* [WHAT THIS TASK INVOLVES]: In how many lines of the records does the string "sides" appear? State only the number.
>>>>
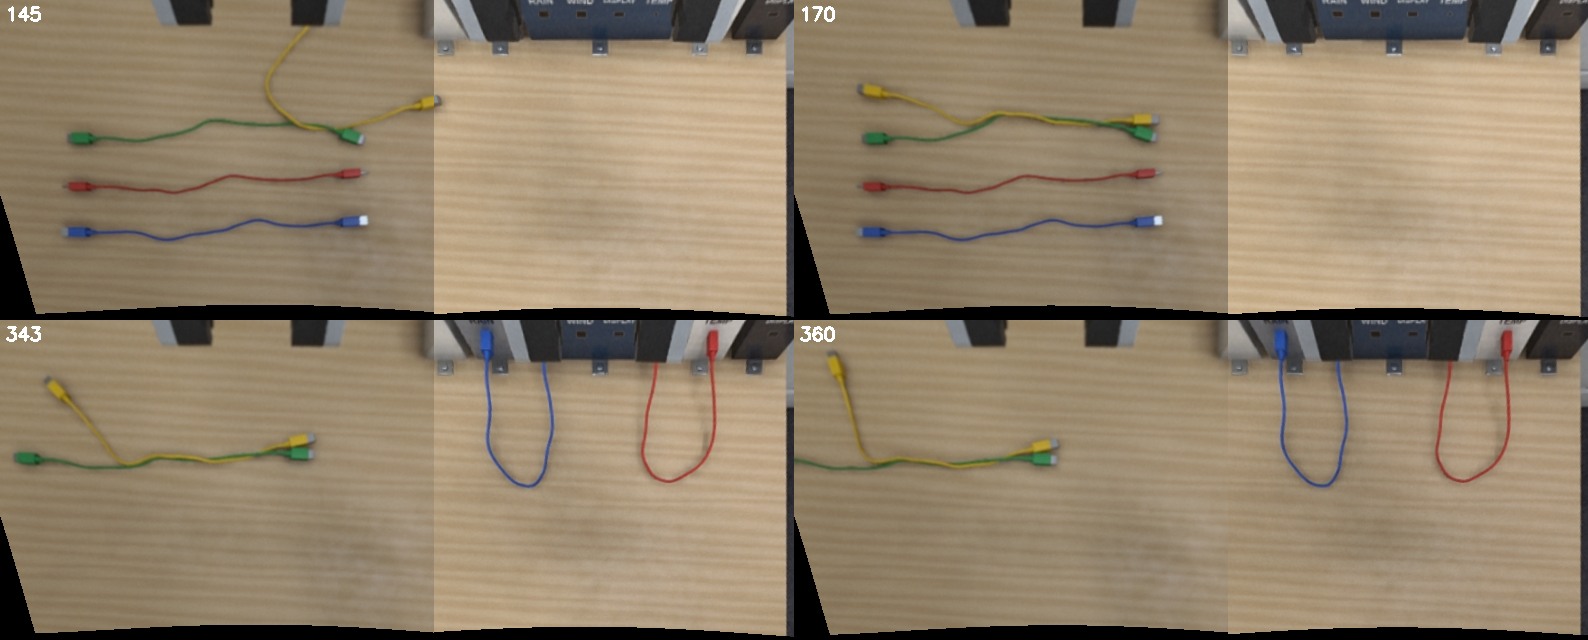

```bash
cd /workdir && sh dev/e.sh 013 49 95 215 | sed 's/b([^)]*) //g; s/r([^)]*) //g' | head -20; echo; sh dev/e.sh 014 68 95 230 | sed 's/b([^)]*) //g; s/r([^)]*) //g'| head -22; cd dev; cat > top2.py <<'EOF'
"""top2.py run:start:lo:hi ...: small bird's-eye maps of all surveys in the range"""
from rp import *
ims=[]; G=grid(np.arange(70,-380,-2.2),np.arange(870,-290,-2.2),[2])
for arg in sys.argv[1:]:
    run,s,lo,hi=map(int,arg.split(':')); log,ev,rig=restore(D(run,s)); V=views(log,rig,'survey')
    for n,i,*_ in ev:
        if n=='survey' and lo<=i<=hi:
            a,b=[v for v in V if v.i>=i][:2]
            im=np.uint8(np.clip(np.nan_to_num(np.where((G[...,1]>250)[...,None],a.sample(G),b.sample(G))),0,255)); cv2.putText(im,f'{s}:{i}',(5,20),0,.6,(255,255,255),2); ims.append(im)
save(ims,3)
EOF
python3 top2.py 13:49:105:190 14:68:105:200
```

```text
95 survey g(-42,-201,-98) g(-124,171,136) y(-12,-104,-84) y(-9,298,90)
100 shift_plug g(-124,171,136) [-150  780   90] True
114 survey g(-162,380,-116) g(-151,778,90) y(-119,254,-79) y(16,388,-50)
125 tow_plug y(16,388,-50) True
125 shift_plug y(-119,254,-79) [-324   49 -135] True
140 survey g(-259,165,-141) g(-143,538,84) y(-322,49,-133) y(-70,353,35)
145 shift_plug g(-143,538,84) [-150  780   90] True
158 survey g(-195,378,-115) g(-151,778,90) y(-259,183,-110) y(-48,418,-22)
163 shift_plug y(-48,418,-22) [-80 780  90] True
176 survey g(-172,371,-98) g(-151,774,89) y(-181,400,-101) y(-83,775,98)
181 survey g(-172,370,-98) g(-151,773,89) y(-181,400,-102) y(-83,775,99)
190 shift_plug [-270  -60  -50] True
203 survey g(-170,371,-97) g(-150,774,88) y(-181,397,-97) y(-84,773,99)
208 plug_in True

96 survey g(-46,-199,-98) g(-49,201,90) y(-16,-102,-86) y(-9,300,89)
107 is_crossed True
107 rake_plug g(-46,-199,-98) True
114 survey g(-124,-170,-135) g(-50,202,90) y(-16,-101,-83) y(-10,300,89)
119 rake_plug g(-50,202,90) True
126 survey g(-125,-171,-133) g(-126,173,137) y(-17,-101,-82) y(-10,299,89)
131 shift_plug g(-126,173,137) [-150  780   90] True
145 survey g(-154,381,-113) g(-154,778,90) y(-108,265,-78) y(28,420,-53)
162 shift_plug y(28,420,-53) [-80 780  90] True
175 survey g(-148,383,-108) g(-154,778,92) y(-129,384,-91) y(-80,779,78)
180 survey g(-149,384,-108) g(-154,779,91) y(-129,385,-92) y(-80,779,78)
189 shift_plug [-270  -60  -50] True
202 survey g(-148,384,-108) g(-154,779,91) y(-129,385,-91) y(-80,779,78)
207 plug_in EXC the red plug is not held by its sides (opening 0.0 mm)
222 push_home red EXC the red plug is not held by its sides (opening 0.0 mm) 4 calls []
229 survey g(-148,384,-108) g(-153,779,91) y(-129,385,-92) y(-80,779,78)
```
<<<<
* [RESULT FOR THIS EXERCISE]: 2